We open this issue of JFSR by celebrating and remembering three feminist scholars of religion. The first comes in the letter of Karen Mccarthy Brown's friends asking to support the French edition of her classic work, Mama Lola: A Vodou Priestess in Brooklyn. Karen, who suffers from an uncommon form of dementia, was a long-standing member of the editorial board of JFSR and has shaped its perspective from the beginning. In this way, we want to thank Karen publicly for her work and leadership in feminist studies in religion and encourage our readers to honor this eminent feminist scholar by making a financial contribution to the French translation of her book which will help to restore the ancestral religion of Haiti in such times of great challenges facing the country and its people.

The editorial of another longtime board member, Mary Hunt, remembers the extraordinary feminist thinker Mary Daly, who died on January 3, 2010, in Massachusetts after she had been in poor health for the last two years. Her intellectual contributions to feminist philosophy, theory, and studies in religion were unique, numerous, and self-transforming. JFSR salutes her spirit and seeks to continue her feminist work in different ways.

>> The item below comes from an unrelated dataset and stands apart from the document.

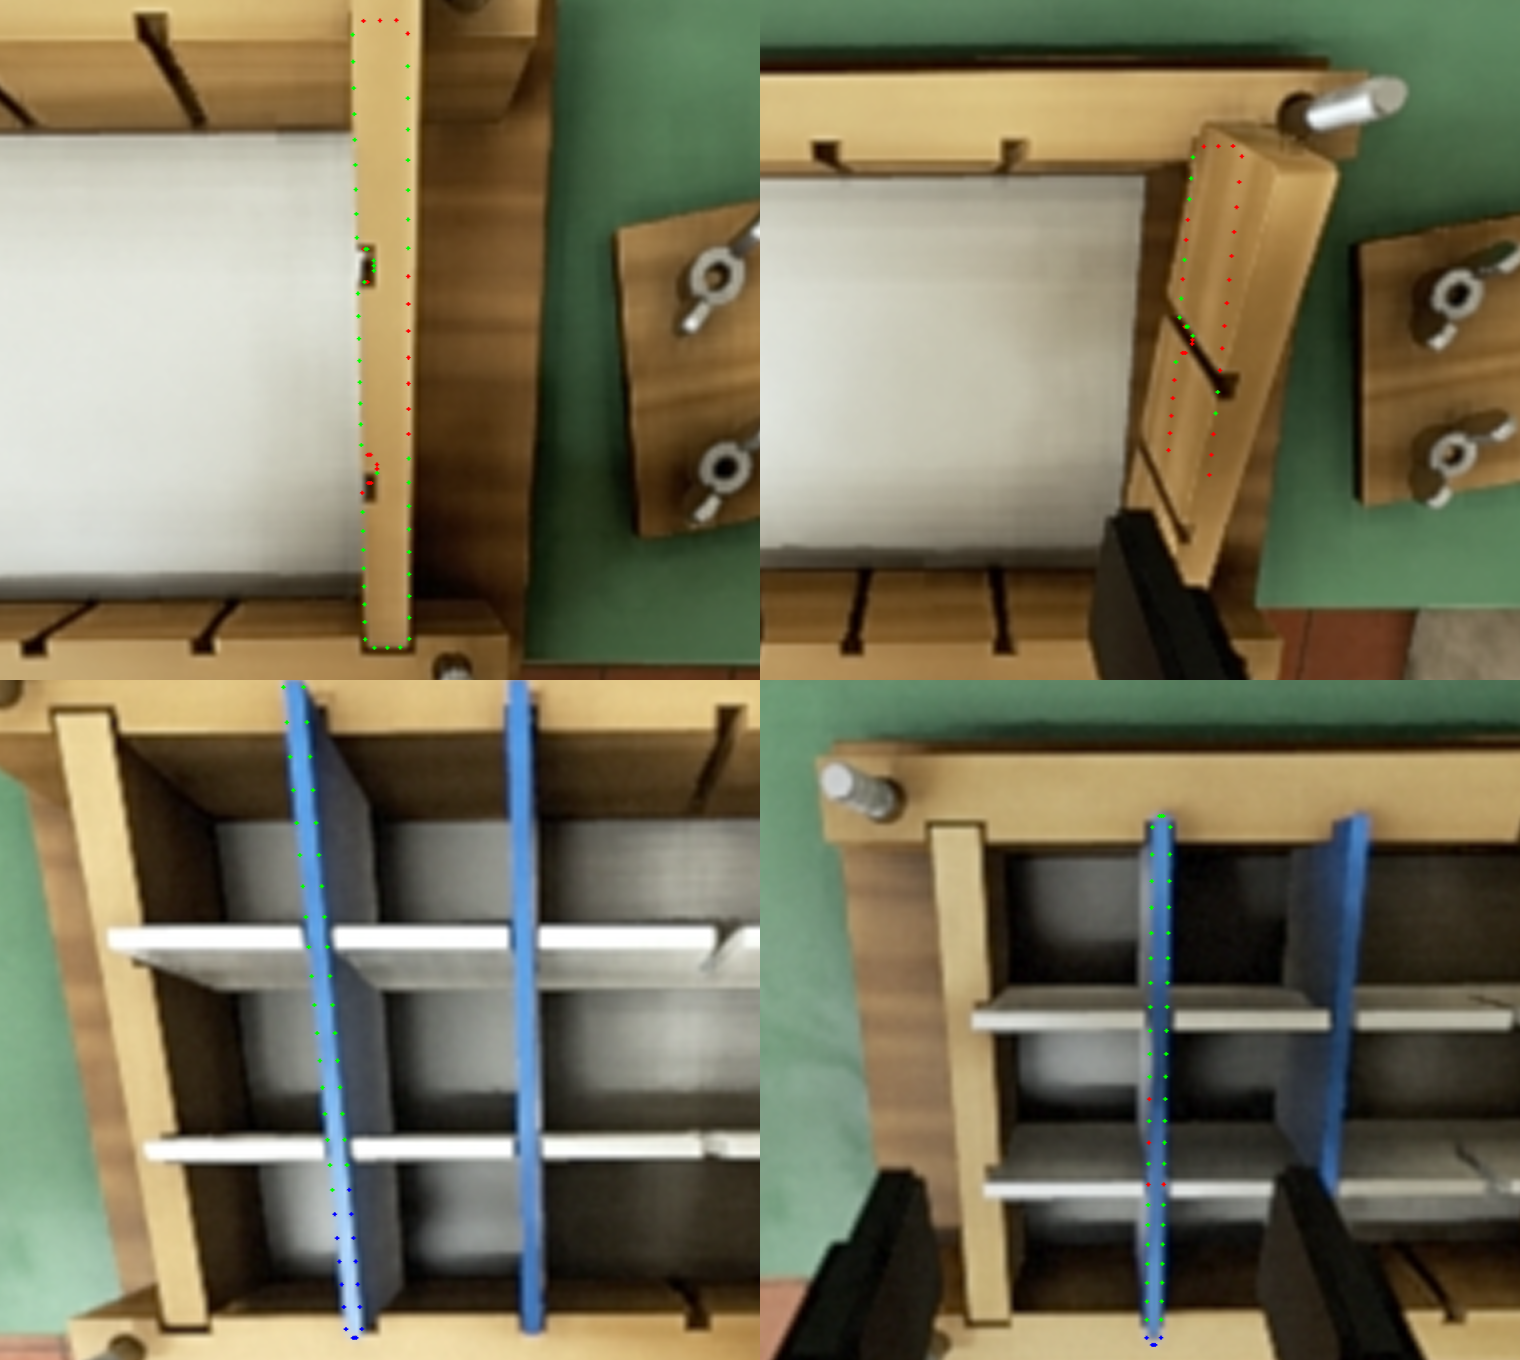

Also in this issue, the roundtable celebrates the work of Nancy Eiesland, who died in spring 2009. Nancy was a feminist disability theologian. She contributed to the first conversation of feminist disability theologians in JFSR, initiated by Elly Elshout. This roundtable appeared in the fall issue of 1994 and castigated feminism's valorization of ableness and body thereby adopting the Platonic ideal of the "wholeness" of body and neglecting the vulnerability of the unrehabilitated "flesh": pain, disease, aging, and other bodily limits. Hence Sharon Betcher, who initiates this new roundtable in honor of Eiesland, argues that feminist theory should focus on flesh because it admits our vulnerability and exposure. "Flesh, the dynamic and fluid physics of embodiment, cannot as easily as the body submit to transcendentalist metaphysics, to the logic of the one. Flesh suggests that the capaciousness of a life resembles a teacup crackled with ten thousand veins. Spirit, lived in relation to flesh, might then not be so interested in wholeness as in passion" (108). We hear the echoes of this capacious and multifaceted passion in the psalms and blessings of the poems by Rebecca Gayle Howell and Lillian Baker Kennedy, which speak "in a different voice." [End Page 1]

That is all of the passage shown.